A spring with spring constant 23 N/m is compressed a distance of 8.0 cm by a ball with a mass of 219.5 g (see figure below). The ball is then released and rolls without slipping along a horizontal surface, leaving the spring at point A. The process is repeated, using a block instead, with a mass identical to that of the ball. The block compresses the spring by 8.0 cm and is also released, leaving the spring at point A. Assume the ball rolls, but ignore other effects of friction. (Assume that the ball is a solid ball.)

 

(a) What is the speed of the ball at point B?

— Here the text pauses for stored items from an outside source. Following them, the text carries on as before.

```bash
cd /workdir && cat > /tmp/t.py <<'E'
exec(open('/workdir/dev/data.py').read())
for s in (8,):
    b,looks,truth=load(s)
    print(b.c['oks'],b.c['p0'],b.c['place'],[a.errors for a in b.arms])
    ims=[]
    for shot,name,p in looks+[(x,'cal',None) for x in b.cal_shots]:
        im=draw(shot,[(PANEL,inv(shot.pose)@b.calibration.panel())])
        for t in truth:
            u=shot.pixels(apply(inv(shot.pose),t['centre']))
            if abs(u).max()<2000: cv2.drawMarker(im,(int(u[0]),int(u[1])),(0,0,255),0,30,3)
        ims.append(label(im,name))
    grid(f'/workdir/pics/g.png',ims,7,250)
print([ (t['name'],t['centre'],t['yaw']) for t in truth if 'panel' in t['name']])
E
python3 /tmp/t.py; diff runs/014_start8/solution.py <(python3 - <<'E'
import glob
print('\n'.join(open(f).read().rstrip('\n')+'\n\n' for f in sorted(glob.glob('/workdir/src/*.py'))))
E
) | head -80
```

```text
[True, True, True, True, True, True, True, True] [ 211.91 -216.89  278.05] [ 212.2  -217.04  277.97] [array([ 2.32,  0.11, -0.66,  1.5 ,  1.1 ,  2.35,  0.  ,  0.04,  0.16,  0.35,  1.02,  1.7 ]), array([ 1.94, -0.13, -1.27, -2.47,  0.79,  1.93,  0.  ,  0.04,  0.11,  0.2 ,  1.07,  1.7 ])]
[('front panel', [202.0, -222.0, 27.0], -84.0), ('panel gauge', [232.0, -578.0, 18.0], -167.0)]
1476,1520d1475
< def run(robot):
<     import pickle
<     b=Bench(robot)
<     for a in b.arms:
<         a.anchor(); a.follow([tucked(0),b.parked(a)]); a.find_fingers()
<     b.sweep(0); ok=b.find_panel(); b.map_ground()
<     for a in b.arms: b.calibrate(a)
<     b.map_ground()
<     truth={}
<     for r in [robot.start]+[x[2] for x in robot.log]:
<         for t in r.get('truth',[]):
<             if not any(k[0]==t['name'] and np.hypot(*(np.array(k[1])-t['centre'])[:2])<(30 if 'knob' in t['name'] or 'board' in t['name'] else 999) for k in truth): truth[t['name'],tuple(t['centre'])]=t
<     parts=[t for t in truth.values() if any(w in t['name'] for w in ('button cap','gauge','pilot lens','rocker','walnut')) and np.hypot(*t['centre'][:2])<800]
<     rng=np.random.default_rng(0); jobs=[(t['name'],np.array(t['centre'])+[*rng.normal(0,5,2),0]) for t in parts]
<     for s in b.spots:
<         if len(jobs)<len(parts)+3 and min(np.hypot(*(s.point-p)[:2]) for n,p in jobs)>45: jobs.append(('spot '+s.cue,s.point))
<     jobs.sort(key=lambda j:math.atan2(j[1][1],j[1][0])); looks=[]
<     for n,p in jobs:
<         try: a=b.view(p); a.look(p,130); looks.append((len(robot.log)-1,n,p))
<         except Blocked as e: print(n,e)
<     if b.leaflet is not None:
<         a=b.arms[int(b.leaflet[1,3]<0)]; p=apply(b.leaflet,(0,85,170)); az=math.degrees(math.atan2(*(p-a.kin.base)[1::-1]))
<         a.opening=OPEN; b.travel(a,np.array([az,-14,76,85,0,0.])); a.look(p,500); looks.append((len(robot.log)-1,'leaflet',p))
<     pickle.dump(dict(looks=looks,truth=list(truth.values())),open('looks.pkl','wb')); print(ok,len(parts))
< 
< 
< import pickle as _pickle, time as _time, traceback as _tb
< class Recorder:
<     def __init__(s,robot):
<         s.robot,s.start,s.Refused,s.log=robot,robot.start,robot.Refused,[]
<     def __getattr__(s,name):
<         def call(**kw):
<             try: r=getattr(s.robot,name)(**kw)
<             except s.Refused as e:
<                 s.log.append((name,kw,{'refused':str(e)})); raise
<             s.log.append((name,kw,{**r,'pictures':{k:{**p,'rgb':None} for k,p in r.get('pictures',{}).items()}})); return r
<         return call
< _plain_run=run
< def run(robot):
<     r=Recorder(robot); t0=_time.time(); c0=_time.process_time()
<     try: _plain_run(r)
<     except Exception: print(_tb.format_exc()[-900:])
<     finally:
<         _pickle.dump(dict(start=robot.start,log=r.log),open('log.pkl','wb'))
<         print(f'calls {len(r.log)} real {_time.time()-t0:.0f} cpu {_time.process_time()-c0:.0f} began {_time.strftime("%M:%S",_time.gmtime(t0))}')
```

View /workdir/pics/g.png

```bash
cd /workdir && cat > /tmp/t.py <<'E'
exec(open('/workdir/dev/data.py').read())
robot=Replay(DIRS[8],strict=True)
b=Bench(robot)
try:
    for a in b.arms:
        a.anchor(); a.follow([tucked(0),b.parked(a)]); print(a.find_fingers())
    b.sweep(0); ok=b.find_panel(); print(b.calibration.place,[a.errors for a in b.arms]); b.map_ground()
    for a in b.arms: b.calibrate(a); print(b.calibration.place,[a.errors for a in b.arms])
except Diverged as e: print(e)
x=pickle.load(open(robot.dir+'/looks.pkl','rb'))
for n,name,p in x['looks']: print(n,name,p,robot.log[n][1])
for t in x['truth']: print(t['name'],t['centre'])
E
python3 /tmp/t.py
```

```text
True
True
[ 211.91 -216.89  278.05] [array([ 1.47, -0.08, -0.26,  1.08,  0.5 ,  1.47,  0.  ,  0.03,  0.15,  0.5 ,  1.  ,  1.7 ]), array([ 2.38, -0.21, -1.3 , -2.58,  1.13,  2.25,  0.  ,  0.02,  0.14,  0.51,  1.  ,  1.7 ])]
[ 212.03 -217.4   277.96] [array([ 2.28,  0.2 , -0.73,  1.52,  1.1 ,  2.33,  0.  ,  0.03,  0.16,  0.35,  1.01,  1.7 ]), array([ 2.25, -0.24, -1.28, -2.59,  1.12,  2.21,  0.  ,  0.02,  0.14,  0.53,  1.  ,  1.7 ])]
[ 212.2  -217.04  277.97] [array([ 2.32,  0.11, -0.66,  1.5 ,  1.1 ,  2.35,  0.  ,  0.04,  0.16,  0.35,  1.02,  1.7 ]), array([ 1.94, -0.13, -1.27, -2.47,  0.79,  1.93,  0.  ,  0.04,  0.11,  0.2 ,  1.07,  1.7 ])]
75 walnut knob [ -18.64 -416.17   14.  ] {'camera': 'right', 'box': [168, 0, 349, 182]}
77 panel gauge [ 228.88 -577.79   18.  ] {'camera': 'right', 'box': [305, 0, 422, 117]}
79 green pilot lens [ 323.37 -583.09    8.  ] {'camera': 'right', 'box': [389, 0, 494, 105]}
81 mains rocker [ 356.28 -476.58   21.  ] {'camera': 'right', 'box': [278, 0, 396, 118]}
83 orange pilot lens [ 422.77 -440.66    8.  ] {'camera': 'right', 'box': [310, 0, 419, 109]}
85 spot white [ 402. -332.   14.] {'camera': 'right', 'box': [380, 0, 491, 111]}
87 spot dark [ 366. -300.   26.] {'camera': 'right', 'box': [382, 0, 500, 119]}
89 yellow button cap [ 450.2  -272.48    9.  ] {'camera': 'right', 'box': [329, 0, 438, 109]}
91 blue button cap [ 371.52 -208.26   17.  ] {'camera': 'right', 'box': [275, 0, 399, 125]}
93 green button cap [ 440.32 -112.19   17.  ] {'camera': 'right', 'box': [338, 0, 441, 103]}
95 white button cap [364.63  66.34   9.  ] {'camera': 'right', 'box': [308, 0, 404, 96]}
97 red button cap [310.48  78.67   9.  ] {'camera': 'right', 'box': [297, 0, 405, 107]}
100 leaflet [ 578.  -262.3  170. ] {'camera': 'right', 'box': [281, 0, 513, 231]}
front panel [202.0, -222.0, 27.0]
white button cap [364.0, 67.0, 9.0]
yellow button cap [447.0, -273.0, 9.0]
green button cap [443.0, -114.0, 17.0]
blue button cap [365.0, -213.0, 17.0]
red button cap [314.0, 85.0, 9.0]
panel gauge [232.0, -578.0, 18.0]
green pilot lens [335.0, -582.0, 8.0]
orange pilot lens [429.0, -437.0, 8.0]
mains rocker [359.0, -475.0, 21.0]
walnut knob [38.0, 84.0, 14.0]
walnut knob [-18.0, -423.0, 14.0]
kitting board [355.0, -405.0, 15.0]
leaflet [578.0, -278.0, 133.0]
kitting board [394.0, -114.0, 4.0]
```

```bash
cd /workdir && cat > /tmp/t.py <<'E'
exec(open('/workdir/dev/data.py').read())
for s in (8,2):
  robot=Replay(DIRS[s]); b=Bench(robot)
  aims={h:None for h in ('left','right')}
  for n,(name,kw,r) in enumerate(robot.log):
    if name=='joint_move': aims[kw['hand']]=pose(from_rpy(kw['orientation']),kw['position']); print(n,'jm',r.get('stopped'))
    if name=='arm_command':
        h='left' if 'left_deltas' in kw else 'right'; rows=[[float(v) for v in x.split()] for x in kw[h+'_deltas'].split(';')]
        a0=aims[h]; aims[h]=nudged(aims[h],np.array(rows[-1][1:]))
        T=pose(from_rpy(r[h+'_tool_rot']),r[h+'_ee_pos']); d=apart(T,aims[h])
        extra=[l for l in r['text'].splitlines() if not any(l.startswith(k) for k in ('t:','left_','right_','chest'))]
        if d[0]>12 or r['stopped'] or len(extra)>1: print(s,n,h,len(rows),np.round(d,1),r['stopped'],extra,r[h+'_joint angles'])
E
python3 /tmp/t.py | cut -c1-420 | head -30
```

(b) What is the speed of the block at point B?

Transcribed Image Text:

The image depicts a physics scenario consisting of a track with a curved section and a straight section. There is a ball placed on the straight section, in contact with a spring positioned against a vertical wall. The setup includes two marked points labeled "A" and "B" on the track. **Description:** - On the right side, there's a vertical wall with a spring attached to it. The spring is compressed by the ball. - The ball is positioned between points "A" and "B" on a horizontal track. - Point "A" is closer to the spring, while point "B" is located at the start of the curved section. **Explanation:** This figure can be used to study concepts such as: - **Energy Conservation:** The system demonstrates potential energy stored in the compressed spring and the conversion to kinetic energy as the ball moves. - **Newton’s Laws of Motion:** Analyze the forces acting on the ball when released from the spring. - **Simple Harmonic Motion:** If relevant, investigate the motion of the ball as affected by the spring. This setup is a common physics problem exploring the dynamics of energy transformation and motion on a frictionless surface.